Les neuroscientifiques appellent ces zones des plaques faciales et pensent qu'il s'agit de réseaux de neurones avec les fonctions spécialisées associées à la reconnaissance faciale. Ces dernières années, les chercheurs ont commencé à démêler ce que fait chacun de ces patchs. Cependant, la façon dont ils fonctionnent tous ensemble est mal comprise.
Aujourd'hui, nous avons un aperçu de ce problème grâce au travail d'Amirhossein Farzmahdi à l'Institut de recherche sur les sciences fondamentales de Téhéran, en Iran, et de quelques amis du monde entier. Ces types ont construit un certain nombre de réseaux de neurones, chacun ayant les mêmes fonctions que celles trouvées dans le cerveau des singes. Ils les ont ensuite réunis pour voir comment ils fonctionnent dans leur ensemble.
Le résultat est un réseau de neurones capable de reconnaître les visages avec précision. Mais ce n'est pas tout. Le réseau affiche également de nombreuses propriétés idiosyncrasiques de la reconnaissance faciale chez les humains et les singes, par exemple, l'incapacité de reconnaître facilement les visages lorsqu'ils sont à l'envers.
Le nouveau réseau de neurones se compose de six couches, les quatre premières étant formées pour extraire les caractéristiques primaires. Les deux premiers reconnaissent les bords, un peu comme deux zones du cortex visuel appelées V1 et V2. Les deux couches suivantes reconnaissent les parties du visage, telles que le motif des yeux, du nez et de la bouche. Ces couches simulent le comportement de parties du cerveau appelées V4 et les neurones IT antérieurs.
Le cinquième calque est entraîné à reconnaître le même visage sous différents angles. Il est connu sous le nom de couche sélective de la vue et inspiré des parties du cerveau des singes appelées patchs du milieu du visage.
La couche finale associe le visage à une identité. C'est ce qu'on appelle la couche sélective d'identité et simule une partie du cerveau simien connue sous le nom de patch de la face antérieure.
Farzmahdi et ses collaborateurs forment les couches du système à l'aide de différentes bases de données d'images. Par exemple, l'un des ensembles de données contient 740 images de visage composées de 37 vues différentes de 20 personnes. Un autre ensemble de données contient des images de 90 personnes prises sous 37 angles de vue différents. Ils disposent également d'un certain nombre d'ensembles de données pour évaluer les propriétés spécifiques du réseau neuronal.
Après avoir formé le réseau de neurones, Farzmahdi et co l'ont mis à l'épreuve. En particulier, ils testent si le réseau présente des comportements humains connus lors de la reconnaissance des visages.
Par exemple, diverses études comportementales ont montré que les humains reconnaissent plus facilement les visages lorsqu'ils sont vus d'un point de vue de trois quarts contenant, c'est-à-dire à mi-chemin entre un frontal complet et un profil.

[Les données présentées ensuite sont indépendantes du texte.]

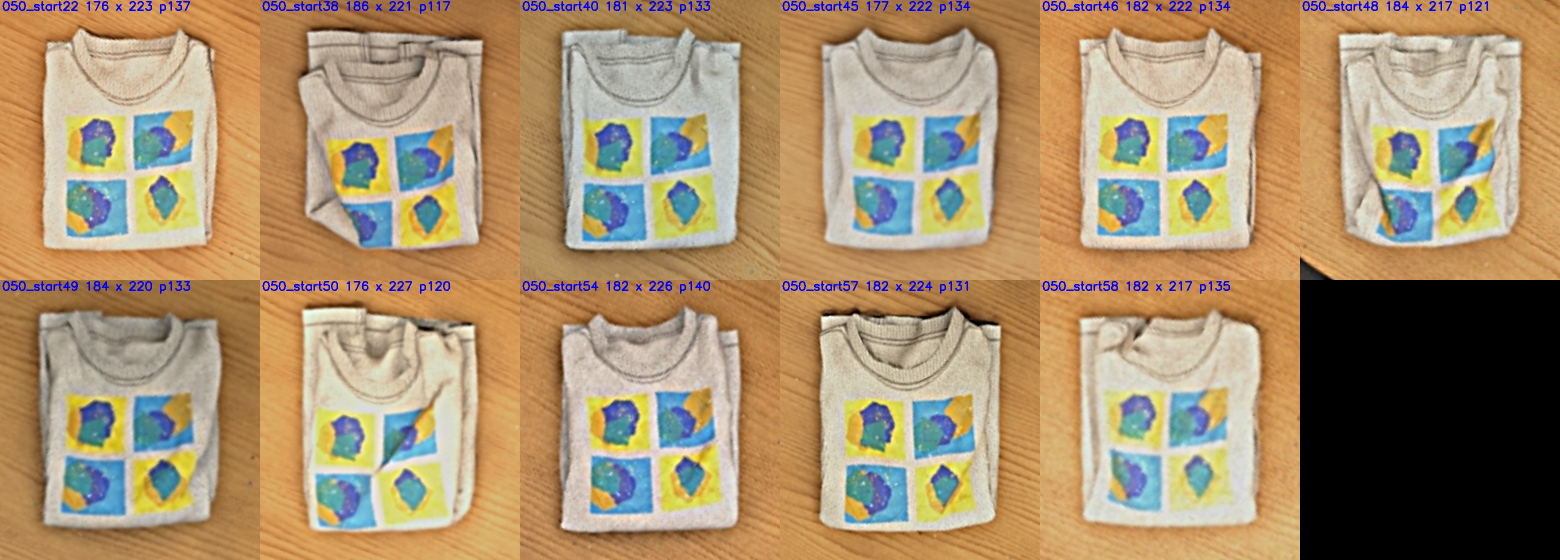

Curieusement, Farzmahdi et co affirment que leur réseau se comporte de la même manière : l'angle de vision optimal est la même vue de trois quarts que les humains préfèrent.

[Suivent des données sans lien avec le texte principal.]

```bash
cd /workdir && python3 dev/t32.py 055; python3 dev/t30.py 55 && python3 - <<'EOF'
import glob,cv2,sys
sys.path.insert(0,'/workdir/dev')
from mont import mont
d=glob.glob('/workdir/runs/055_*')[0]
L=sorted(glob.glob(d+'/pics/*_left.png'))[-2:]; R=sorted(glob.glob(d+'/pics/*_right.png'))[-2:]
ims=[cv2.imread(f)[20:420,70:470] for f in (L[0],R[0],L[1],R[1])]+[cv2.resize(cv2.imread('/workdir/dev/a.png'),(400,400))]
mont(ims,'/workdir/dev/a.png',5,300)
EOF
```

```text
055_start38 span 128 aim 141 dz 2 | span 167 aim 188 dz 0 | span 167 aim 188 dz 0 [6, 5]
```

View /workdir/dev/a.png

Une autre caractéristique curieuse de la reconnaissance des visages humains est qu'il est beaucoup plus difficile de reconnaître les visages lorsqu'ils sont à l'envers. Et le réseau neuronal de Farzmahdi and co montre exactement la même propriété.
De plus, il démontre également l'effet de visage composite. Cela se produit lorsque des images identiques du haut d'un visage sont alignées avec différentes moitiés inférieures, auquel cas les humains les perçoivent comme étant des personnes différentes. Les neuroscientifiques disent que cela suggère que la reconnaissance faciale ne fonctionne qu'au niveau des visages entiers plutôt que par parties.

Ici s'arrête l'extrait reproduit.